Ada lima pertanyaan yang diajukan Rey kepada seorang yang berjawah menyenangkan, dan akan dijawab lima pertanyaan tersebut dengan penjelasan sangat rinci. 

Pertanyaan pertama, apakah kita memang tidak pernah memiliki kesempatan untuk memilih saat akan dilahirkan?

Pertanyaan kedua, apakah hidup ini adil?

Pertanyaan ketiga, kenapa langit tega mengambil kebahagiaan seseorang? Kenapa takdir menyakitkan itu harus terjadi?
 
Pertanyaan keempat, setelah mendapatkan semuanya, kenapa hidup ini terasa kosong, hampa?

Pertanyaan kelima, kenapa aku harus merasakan sakit yang berkepanjangan? kenapa langit tidak mengambilku saat ini juga sehingga tidak merasakan sakit seperti ini?

Dengan amat rinci, seorang yang berjawah menyenangkan itu menjelaskan jawaban kepada Rey atas lima pertanyaan itu.
Setelah mendapatkan jawaban atas lima pertanyaan itu, Ray akan mendapatkan waktu lima hari untuk memperbaiki segalanya. Untuk menyiapkan bekal perjalanan jauh yang abadi.

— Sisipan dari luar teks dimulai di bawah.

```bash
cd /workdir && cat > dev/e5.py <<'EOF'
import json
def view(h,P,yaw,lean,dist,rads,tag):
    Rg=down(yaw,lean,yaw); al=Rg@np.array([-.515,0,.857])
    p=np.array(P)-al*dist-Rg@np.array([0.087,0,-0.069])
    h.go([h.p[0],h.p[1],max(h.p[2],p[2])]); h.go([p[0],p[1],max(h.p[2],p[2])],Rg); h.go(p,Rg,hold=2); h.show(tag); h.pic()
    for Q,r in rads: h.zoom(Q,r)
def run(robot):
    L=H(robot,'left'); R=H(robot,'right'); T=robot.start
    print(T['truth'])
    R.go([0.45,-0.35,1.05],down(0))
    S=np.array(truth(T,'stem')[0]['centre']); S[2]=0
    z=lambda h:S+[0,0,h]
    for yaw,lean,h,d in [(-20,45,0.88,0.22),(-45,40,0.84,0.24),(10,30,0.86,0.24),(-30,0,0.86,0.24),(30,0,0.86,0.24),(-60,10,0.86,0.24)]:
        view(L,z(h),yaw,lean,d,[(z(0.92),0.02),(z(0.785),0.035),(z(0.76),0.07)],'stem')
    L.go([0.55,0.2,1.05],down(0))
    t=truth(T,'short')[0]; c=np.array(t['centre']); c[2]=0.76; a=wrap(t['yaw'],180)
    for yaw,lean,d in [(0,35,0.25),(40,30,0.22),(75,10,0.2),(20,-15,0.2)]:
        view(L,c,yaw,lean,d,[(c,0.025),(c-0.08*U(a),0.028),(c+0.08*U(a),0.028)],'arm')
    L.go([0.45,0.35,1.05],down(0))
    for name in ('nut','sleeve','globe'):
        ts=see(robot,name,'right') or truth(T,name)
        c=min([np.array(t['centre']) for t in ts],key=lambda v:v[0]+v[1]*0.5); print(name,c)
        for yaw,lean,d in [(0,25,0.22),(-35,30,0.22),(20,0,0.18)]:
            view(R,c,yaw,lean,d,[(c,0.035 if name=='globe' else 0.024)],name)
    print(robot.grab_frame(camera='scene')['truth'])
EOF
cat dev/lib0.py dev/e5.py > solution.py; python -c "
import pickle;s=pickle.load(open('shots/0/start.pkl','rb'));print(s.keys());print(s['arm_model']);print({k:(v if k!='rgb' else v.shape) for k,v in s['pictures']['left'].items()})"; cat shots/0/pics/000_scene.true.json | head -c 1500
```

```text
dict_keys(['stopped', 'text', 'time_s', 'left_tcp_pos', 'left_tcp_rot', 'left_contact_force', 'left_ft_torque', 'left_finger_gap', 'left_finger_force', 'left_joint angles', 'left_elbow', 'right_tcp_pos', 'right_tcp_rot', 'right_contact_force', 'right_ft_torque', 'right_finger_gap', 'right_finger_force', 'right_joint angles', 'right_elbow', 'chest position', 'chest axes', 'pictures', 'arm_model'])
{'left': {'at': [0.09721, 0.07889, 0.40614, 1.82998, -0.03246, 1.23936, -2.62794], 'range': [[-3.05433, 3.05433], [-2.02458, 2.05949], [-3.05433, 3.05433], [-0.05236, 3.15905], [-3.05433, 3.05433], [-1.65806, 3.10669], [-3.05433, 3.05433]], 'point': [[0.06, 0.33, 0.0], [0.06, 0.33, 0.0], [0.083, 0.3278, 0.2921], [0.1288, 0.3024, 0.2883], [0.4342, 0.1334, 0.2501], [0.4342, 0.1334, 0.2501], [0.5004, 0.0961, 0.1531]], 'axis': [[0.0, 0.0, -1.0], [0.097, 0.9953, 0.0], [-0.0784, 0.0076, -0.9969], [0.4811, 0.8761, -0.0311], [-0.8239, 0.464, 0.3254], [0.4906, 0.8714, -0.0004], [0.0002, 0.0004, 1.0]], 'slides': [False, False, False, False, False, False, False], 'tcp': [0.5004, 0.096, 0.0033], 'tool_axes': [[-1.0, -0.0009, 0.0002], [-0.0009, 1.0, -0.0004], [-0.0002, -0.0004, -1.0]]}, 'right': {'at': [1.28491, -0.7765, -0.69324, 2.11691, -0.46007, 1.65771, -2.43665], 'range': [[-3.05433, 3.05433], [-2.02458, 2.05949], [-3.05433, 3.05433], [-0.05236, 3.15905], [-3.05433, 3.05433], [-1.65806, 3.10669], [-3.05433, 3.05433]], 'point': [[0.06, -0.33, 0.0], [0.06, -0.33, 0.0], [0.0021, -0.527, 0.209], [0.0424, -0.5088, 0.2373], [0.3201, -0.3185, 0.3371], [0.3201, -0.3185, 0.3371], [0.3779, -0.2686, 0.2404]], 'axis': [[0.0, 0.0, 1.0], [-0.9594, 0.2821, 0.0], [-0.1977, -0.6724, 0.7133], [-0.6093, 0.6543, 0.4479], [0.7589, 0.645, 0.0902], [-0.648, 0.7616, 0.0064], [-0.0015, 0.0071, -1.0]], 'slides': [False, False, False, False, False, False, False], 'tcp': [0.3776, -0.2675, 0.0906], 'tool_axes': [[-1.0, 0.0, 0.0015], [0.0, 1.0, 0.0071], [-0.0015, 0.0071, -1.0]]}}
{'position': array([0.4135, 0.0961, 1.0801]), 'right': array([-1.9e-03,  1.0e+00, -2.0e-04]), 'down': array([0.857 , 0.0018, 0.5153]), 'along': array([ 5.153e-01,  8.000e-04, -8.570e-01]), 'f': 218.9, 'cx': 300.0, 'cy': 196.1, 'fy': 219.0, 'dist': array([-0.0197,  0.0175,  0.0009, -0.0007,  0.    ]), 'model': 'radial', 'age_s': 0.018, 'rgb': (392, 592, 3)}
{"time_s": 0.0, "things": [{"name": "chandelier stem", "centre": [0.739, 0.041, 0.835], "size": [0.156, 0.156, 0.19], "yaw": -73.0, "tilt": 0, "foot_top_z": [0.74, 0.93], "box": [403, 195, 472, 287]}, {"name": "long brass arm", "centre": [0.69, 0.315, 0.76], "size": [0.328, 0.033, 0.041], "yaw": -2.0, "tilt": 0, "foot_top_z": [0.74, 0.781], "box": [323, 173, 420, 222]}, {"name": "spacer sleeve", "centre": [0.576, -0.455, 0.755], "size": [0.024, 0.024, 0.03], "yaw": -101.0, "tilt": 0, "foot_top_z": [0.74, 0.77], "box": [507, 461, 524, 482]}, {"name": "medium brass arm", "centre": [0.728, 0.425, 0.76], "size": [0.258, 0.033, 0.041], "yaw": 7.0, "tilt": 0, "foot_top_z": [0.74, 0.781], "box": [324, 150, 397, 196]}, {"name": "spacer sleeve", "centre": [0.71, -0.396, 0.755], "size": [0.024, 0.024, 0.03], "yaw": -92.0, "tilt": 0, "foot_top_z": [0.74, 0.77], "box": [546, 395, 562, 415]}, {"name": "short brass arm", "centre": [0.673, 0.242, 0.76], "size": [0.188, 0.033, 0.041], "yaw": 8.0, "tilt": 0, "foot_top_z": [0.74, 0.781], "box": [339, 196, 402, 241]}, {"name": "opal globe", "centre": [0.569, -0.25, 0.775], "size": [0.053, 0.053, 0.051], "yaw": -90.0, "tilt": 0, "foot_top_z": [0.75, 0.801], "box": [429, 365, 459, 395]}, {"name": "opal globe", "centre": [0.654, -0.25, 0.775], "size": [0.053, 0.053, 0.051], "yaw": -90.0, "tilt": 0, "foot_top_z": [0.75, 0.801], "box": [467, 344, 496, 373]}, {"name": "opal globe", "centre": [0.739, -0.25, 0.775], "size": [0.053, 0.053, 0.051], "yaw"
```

Terima kasih kepada Perpustakaan Kampus yang telah menyediakan dan meminjamkan buku ini kepada gua.

Sekian, Wassalamualaikum!

Mengapa Tuhan memudahkan jalan bagi orang orang jahat? Mengapa Tuhan justru mengambil kebahagiaan dari orang-orang baik? Itulah bentuk keadilan langit yang tidak akan pernah kita pahami secara sempurna. Beribu wajahnya. Berjuta bentuknya. Hanya satu cara untuk berkenalan dengan bentuk-bentuk itu. Selalulah berprasangka baik. Aku tahu kata-kata ini tetap saja sulit dimengerti. Aku sederhanakan bagimu, Ray. Maksudnya adalah selalulah berharap sedikit. Ya, berharap sedikit, memberi banyak. Maka kau akan siap menerima segala bentuk keadilan tuhan.